The biosynthesis of cocaine has long attracted the attention of biochemists and organic chemists. This interest is partly motivated by the strong physiological effects of cocaine, but a further incentive was the unusual bicyclic structure of the molecule. The biosynthesis can be viewed as occurring in two phases, one phase leading to the N-methylpyrrolinium ring, which is preserved in the final product. The second phase incorporates a C4 unit with formation of the bicyclic tropane core.[1]
The biosynthesis begins with L-glutamine, which is derived from L-ornithine in plants. The roles of L-ornithine and L-arginine was confirmed by Edward Leete.[2] Ornithine then undergoes a PLP-dependent decarboxylation to form putrescine. In animals, however, the urea cycle derives putrescine from ornithine. L-Ornithine is converted to L-arginine,[3] which is then decarboxylated via PLP to form agmatine. Hydrolysis of the imine derives N-carbamoylputrescine followed with hydrolysis of the urea to form putrescine. The separate pathways of converting ornithine to putrescine in plants and animals have converged. A SAM-dependent N-methylation of putrescine gives the N-methylputrescine, which then undergoes oxidative deamination by the action of diamine oxidase to yield the aminoaldehyde, which spontaneously cyclizes to N-methyl-Δ1-pyrrolinium cation.
Beyond its role in cocaine, the N-methyl-pyrrolinium cation is a precursor to nicotine, hygrine, cuscohygrine, and other natural products.[1]

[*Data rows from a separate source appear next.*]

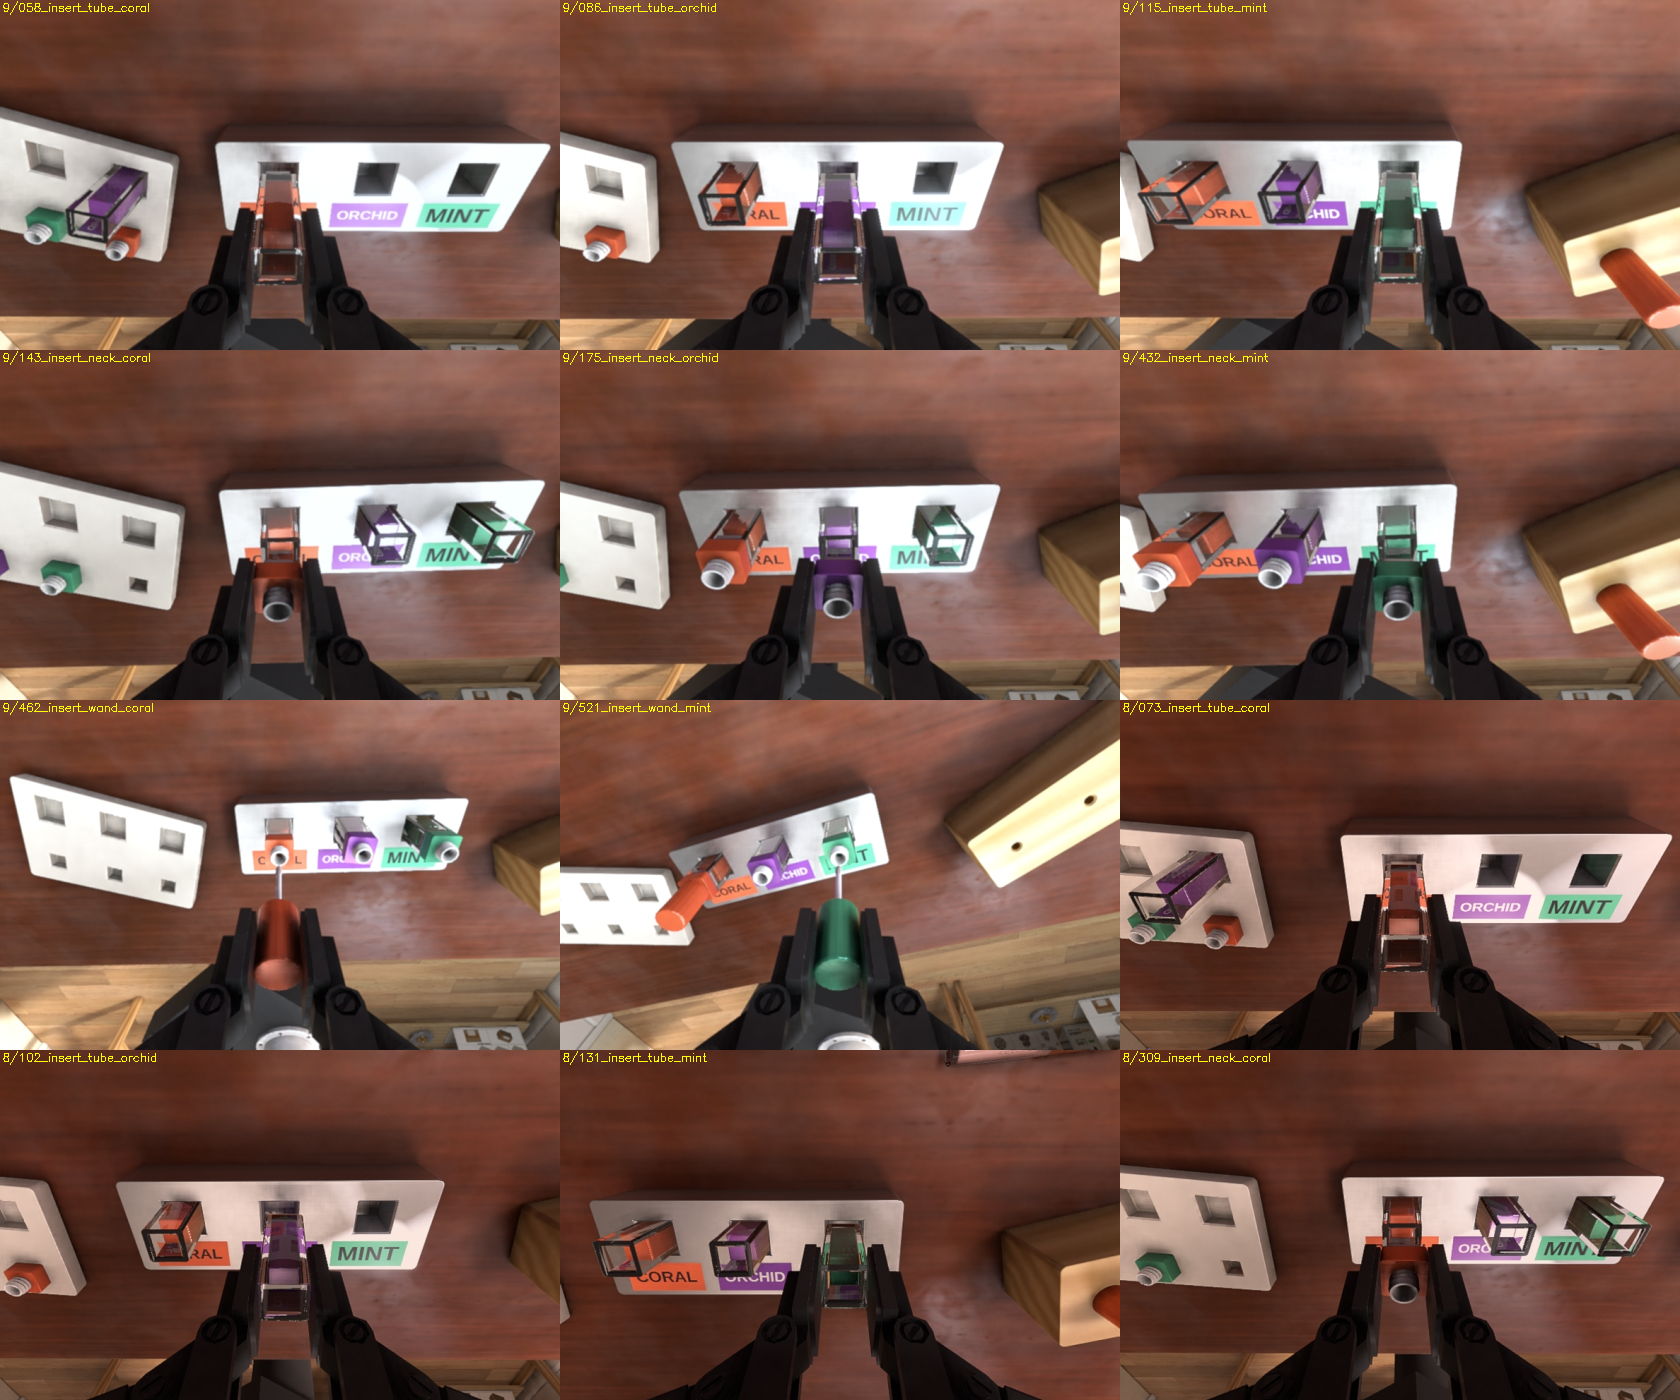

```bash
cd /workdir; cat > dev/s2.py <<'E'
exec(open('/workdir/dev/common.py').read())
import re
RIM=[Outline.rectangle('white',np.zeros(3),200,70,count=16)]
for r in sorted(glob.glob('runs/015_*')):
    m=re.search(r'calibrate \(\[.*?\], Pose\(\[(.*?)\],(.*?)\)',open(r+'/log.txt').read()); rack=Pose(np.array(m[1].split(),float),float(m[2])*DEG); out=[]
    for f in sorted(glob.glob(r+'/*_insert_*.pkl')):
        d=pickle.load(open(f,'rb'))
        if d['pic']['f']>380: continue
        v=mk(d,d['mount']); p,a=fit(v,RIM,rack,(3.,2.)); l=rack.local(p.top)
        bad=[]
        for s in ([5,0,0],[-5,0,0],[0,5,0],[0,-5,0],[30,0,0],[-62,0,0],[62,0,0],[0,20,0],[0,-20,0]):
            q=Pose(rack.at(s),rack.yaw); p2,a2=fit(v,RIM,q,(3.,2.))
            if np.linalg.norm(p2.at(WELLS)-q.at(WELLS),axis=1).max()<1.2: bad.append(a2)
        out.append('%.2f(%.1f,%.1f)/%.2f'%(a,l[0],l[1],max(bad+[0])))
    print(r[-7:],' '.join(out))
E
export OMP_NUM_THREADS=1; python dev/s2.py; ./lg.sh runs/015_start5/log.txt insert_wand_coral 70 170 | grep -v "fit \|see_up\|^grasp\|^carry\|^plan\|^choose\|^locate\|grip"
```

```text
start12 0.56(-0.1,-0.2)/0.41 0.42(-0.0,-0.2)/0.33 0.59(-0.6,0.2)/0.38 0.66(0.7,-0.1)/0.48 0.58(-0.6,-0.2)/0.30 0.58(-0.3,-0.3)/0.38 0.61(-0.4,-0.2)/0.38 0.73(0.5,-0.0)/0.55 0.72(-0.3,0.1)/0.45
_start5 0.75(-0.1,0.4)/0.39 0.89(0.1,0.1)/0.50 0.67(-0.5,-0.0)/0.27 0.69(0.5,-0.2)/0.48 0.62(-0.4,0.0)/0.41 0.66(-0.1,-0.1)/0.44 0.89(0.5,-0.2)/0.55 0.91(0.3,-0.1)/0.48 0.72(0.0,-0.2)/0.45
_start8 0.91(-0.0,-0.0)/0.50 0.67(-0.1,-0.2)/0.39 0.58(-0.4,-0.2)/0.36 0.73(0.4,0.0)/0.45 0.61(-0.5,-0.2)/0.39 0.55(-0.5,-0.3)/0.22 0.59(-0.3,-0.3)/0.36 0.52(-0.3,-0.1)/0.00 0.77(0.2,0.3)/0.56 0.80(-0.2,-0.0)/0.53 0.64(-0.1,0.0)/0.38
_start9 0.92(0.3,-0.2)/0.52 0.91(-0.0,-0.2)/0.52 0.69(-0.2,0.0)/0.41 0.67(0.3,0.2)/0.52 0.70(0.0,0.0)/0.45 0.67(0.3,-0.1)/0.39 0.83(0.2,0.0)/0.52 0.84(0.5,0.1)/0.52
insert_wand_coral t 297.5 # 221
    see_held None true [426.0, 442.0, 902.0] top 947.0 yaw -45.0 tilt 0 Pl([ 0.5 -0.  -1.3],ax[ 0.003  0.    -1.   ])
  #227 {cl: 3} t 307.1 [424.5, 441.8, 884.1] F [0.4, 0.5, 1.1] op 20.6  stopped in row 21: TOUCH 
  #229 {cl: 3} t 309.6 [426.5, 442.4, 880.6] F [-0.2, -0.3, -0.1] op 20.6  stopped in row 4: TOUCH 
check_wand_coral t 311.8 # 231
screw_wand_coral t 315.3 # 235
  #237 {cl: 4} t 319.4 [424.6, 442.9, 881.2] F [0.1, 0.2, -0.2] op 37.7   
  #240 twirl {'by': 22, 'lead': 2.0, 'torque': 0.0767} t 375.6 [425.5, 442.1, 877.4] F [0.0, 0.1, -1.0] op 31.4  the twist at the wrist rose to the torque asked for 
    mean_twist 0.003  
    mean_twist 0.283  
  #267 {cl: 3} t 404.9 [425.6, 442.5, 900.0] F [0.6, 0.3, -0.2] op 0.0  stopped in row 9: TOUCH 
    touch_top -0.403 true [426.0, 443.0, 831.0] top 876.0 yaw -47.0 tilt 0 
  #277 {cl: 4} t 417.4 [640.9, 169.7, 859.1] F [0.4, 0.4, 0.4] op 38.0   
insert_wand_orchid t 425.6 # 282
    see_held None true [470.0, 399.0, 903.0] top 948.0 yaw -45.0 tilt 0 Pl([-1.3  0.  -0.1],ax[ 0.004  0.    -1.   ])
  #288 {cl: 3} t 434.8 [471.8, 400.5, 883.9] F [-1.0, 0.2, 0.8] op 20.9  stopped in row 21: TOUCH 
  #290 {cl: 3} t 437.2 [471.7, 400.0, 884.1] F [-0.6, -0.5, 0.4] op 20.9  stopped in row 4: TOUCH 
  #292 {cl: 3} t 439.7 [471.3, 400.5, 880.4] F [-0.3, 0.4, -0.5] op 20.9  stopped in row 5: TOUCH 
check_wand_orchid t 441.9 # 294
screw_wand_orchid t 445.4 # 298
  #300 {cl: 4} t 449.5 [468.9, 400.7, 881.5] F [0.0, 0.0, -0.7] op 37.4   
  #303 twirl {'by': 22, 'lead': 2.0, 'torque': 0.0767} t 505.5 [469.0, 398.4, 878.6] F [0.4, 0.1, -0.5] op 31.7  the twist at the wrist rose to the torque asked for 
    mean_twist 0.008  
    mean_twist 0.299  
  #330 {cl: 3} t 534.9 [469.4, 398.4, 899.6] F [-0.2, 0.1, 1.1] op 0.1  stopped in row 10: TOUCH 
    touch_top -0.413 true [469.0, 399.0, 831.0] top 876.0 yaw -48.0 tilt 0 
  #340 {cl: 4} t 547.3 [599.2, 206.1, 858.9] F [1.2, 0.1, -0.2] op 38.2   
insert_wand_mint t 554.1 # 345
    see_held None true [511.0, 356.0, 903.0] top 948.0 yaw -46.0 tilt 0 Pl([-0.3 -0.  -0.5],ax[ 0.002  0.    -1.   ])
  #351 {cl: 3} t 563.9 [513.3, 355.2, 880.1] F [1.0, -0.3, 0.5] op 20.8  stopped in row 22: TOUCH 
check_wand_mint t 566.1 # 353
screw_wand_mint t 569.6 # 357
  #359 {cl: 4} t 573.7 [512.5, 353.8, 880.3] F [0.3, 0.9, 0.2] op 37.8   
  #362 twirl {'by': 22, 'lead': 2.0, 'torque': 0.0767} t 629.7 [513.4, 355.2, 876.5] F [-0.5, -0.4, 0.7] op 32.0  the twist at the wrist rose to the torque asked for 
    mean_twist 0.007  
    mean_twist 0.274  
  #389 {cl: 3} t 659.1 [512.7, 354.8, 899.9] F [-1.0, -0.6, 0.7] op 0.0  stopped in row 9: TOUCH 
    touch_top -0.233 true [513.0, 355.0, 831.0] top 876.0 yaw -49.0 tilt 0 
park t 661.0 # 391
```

The additional carbon atoms required for the synthesis of cocaine are derived from acetyl-CoA, by addition of two acetyl-CoA units to the N-methyl-Δ1-pyrrolinium cation.[4] The first addition is a Mannich-like reaction with the enolate anion from acetyl-CoA acting as a nucleophile towards the pyrrolinium cation. The second addition occurs through a Claisen condensation. This produces a racemic mixture of the 2-substituted pyrrolidine, with the retention of the thioester from the Claisen condensation. In formation of tropinone from racemic ethyl [2,3-13C2]4(Nmethyl- 2-pyrrolidinyl)-3-oxobutanoate there is no preference for either stereoisomer.[5] In the biosynthesis of cocaine, however, only the (S)-enantiomer can cyclize to form the tropane ring system of cocaine. The stereoselectivity of this reaction was further investigated through study of prochiral methylene hydrogen discrimination.[6] This is due to the extra chiral center at C-2.[7] This process occurs through an oxidation, which regenerates the pyrrolinium cation and formation of an enolate anion, and an intramolecular Mannich reaction. The tropane ring system undergoes hydrolysis, SAM-dependent methylation, and reduction via NADPH for the formation of methylecgonine. The benzoyl moiety required for the formation of the cocaine diester is synthesized from phenylalanine via cinnamic acid.[8] Benzoyl-CoA then combines the two units to form cocaine.
The synthesis and structure elucidation of cocaine was reported by Richard Willstätter in 1898.[9] Willstätter's synthesis derived cocaine from tropinone. Robert Robinson and Edward Leete also made significant contributions.[10]